• Google+
  • Commenta
6 aprile 2012

Università, quando le perplessità arrivano dall’alto

Dopo la prima ondata di disinformazione generale, la possibilità dell’abolizione del valore legale del voto di laurea è ora sulla bocca di tutti. Negli Atenei, giornali universitari, blog, oramai non si parla d’altro e dubbi e perplessità sembrano farla da padrone.
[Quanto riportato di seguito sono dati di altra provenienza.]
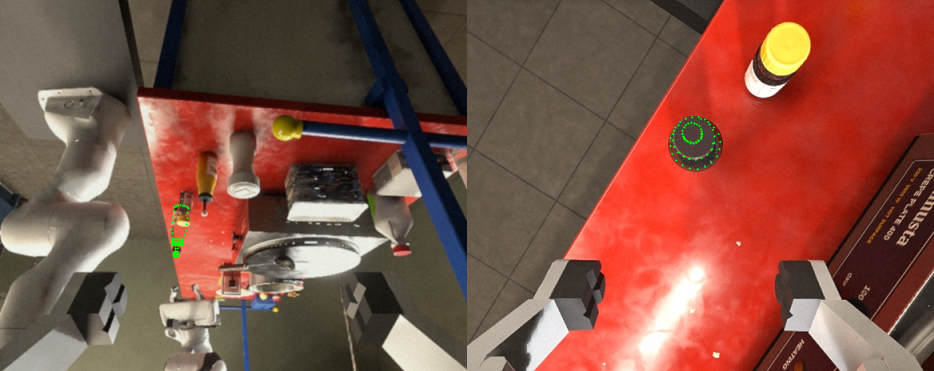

Non è infatti chiaro come e in che misura il presidente del Consiglio Mario Monti voglia attuare questi cambiamenti, ma è soprattutto il perché abbia preso una così drastica decisione a suscitare più domande.

Il sistema Universitario americano per quanto possa sembrare perfetto all’apparenza, risulta essere strutturato in maniera quasi incompatibile con la realtà economica e sociale del nostro paese.
L’attuazione di tal modello infatti comporterebbe una netta disuguaglianza nel rapporto tasse-servizi, a meno che Monti non abbia intenzione di radere al suolo tutti gli Atenei per ricostruirli poi seguendo il modello di quelli presenti negli U.S.A..  In quel momento, e solo all’ora, tale scelta sarebbe giustificata.

Ma pare che non siano questi i piani del presidente del consiglio. Tale scelta infatti  sarebbe presa esclusivamente per riuscire a combattere la sempre più alta diffusione di “istituti privati distributori di lauree”, come la CEPU, tanto per  fare un esempio. Attuando però la distinzione tra università di serie A e B, le tasse  di lieviterebbero in maniera tale da rischiare un ulteriore calo delle immatricolazioni. Eventualità che l’Italia, visto l’alto numero di braccia che hanno preferito dedicarsi al lavoro invece che allo studio in questi ultimi anni, non può permettersi.

Questa serie interminabile di “ma” “se” e “però” senza risposta, sembra non riguardare soltanto studenti e professori, ma anche le alte sfere delle istituzioni universitarie. Il rettore dell’Università dell’Aquila , Ferdinando di Orio, ha infatti inviato una lettere al presidente del Consiglio Mario Monti ,dove si fa portavoce di tutti i dubbi e problemi comportati dalla consultazione online ancora in atto sul sito del MIUR.

Riporto il testo :

Caro Presidente,
la consultazione pubblica sul valore legale del titolo di studio sta suscitando molte polemiche nel Paese.

Oltre al merito della questione, non poche perplessita’ sta suscitando anche la scelta di una metodologia – quella della consultazione telematica – apparentemente in grado di garantire la partecipazione della cittadinanza ad una decisione su un tema così delicato, ma che rischia di prestare il fianco a non ingiustificate critiche in considerazione della sua novita’ nello svolgimento della vita democratica nel nostro Paese e della conseguente impreparazione da parte dei cittadini a cogliere tale opportunita’.

Da parte mia, sono convinto che il pur legittimo appello diretto ai cittadini, non puo’ esimere la CRUI da un confronto approfondito su un tema che coinvolge pienamente tutto il sistema universitario nazionale, rischiando di stravolgerne gli assetti nazionali e gli equilibri gia’ di per sé precari, soprattutto in questo momento di attuazione della riforma Gelmini.

La CRUI, a mio avviso, non puo’ sottrarsi ad un dibattito aperto e trasparente su questo tema che non e’ neutro rispetto alle prospettive del sistema universitario nazionale e dello stesso mercato del lavoro.

E’ un obbligo istituzionale che abbiamo nei confronti dei tanti studenti universitari che non comprendono la reale necessita’ dell’abolizione di una delle ultime garanzie rimaste dal punto di vista professionale e, in particolare, per tutti quei giovani che potrebbero trovare in tale decisione una ragione in piu’ per non iscriversi all’Universita’, aggravando cosi’ il triste primato che il nostro Paese vanta nel contesto europeo rispetto al numero di studenti iscritti all’Universita’ e al numero dei laureati, con valori molto lontani dai target di Lisbona, ribaditi da Europa 2020.

Per tali motivi, ti chiedo di porre all’ordine del giorno della prossima assemblea CRUI un punto specifico su questa delicata questione.

Nel ringraziarti per l’attenzione, colgo l’occasione per salutarti con viva cordialita’.

Ferdinando di Orio

Bhe, direi che le parole del rettore si commentano da sole, più chiaro di cosi non poteva essere. Forse i centinaia di articoli scritti sull’argomento e le varie mobilitazioni web iniziano a dare i loro frutti. Finalmente qualcuno presta attenzione alle voci che arrivano dal basso. I pareri degli studenti, i diretti interessati,  coloro che dovrebbero rivestire un ruolo più importante all’interno di una questione che li tocca così da vicino.